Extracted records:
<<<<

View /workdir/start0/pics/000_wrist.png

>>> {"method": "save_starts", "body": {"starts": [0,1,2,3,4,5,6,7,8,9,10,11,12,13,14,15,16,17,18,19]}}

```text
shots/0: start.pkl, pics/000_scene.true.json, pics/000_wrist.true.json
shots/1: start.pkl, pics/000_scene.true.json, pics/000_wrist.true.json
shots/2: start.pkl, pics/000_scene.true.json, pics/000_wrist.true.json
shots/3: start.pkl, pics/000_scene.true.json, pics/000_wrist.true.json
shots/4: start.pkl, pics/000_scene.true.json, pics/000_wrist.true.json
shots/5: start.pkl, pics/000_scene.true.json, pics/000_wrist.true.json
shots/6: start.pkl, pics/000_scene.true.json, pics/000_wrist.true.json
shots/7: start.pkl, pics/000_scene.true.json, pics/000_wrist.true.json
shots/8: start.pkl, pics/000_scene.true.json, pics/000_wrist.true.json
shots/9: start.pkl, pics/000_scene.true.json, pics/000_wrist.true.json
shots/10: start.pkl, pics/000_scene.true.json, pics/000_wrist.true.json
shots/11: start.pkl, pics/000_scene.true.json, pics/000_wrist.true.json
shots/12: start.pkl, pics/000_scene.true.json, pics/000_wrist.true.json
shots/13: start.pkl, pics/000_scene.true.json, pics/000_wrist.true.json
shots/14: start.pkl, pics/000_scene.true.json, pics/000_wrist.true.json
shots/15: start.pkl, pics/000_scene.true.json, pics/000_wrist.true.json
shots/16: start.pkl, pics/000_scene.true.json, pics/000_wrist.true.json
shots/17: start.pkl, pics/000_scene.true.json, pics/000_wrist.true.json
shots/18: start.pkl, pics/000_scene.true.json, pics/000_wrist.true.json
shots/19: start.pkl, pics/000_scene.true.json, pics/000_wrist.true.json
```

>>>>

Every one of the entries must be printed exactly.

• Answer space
View /workdir/start0/pics/000_wrist.png

>>> {"method": "save_starts", "body": {"starts": [0,1,2,3,4,5,6,7,8,9,10,11,12,13,14,15,16,17,18,19]}}

```text
shots/0: start.pkl, pics/000_scene.true.json, pics/000_wrist.true.json
shots/1: start.pkl, pics/000_scene.true.json, pics/000_wrist.true.json
shots/2: start.pkl, pics/000_scene.true.json, pics/000_wrist.true.json
shots/3: start.pkl, pics/000_scene.true.json, pics/000_wrist.true.json
shots/4: start.pkl, pics/000_scene.true.json, pics/000_wrist.true.json
shots/5: start.pkl, pics/000_scene.true.json, pics/000_wrist.true.json
shots/6: start.pkl, pics/000_scene.true.json, pics/000_wrist.true.json
shots/7: start.pkl, pics/000_scene.true.json, pics/000_wrist.true.json
shots/8: start.pkl, pics/000_scene.true.json, pics/000_wrist.true.json
shots/9: start.pkl, pics/000_scene.true.json, pics/000_wrist.true.json
shots/10: start.pkl, pics/000_scene.true.json, pics/000_wrist.true.json
shots/11: start.pkl, pics/000_scene.true.json, pics/000_wrist.true.json
shots/12: start.pkl, pics/000_scene.true.json, pics/000_wrist.true.json
shots/13: start.pkl, pics/000_scene.true.json, pics/000_wrist.true.json
shots/14: start.pkl, pics/000_scene.true.json, pics/000_wrist.true.json
shots/15: start.pkl, pics/000_scene.true.json, pics/000_wrist.true.json
shots/16: start.pkl, pics/000_scene.true.json, pics/000_wrist.true.json
shots/17: start.pkl, pics/000_scene.true.json, pics/000_wrist.true.json
shots/18: start.pkl, pics/000_scene.true.json, pics/000_wrist.true.json
shots/19: start.pkl, pics/000_scene.true.json, pics/000_wrist.true.json
```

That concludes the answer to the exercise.